Für 9 Milliarden kaufte Infineon dann 2019 Cypress Semiconductor, was der bisher größte Kauf der Firmengeschichte ist. Die Übernahme machte Infineon zu einem der 10 größten Halbleiterherstellern weltweit und zu einem der größten Halbleiterhersteller im Automotive-Bereich. Gerade den Speicher- und Connectivity-Markt konnte das Unternehmen durch die Akquise ausbauen.

Aber nicht alle Übernahmen klappten: 2017 wollte Infineon Wolfspeed, damals noch Cree, für 850 Millionen übernehmen, allerdings platzte der Deal nachdem die beiden Unternehmen den Vorgaben des CFIUS (Committee on Foreign Investment in the United States) nicht nachkommen konnten.

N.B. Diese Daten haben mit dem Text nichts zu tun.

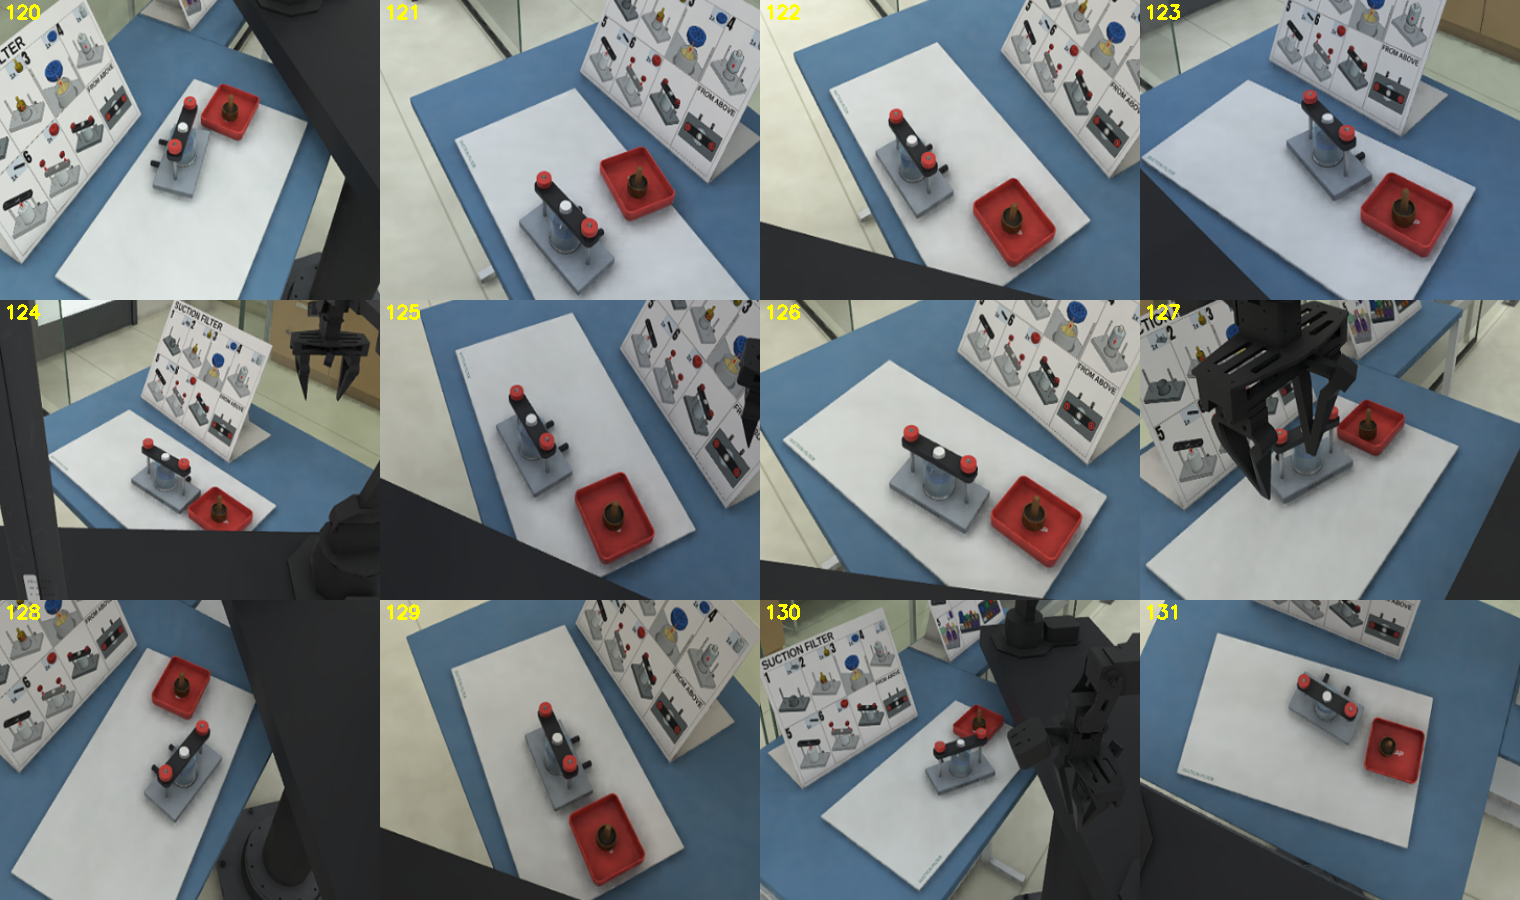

Bereits damals erkannte Infineon die Bedeutung von Wide-Bandgap-Halbleitern und wollte sich frühzeitig Zugriff auf die Technologie sichern. Wolfspeed ist immer noch aktiv und gab im Februar 2022 bekannt, in Deutschland eine eigene SiC-Fertigung aufzubauen. Infineon arbeitet aber weiterhin mit Wolfspeed zusammen und schloss einen langfristigen Liefervertrag für SiC-Wafer.

Infineon ist heute bekannt für seine Halbleiter im Bereich Automotive und Leistungselektronik.
Infineon ist heute bekannt für seine Halbleiter im Bereich Automotive und Leistungselektronik. (Bild: g0d4ather @ AdobeStock)

Audio & Auto: Samsung übernimmt Harmann

Harman mit seinen verschiedenen Marken ist vor allem bekannt für seine Audio-Lösungen im Consumer- und Automotive-Bereich, allerdings hat sich das Unternehmen in den letzten Jahren auch zu einem wichtigen Hersteller von Connectivity- und Software-Lösungen entwickelt. Gerade letzteres ließ sich Samsung 2016 rund 8 Milliarden US-Dollar kosten, um Fuß am Automotive-Markt zu fassen.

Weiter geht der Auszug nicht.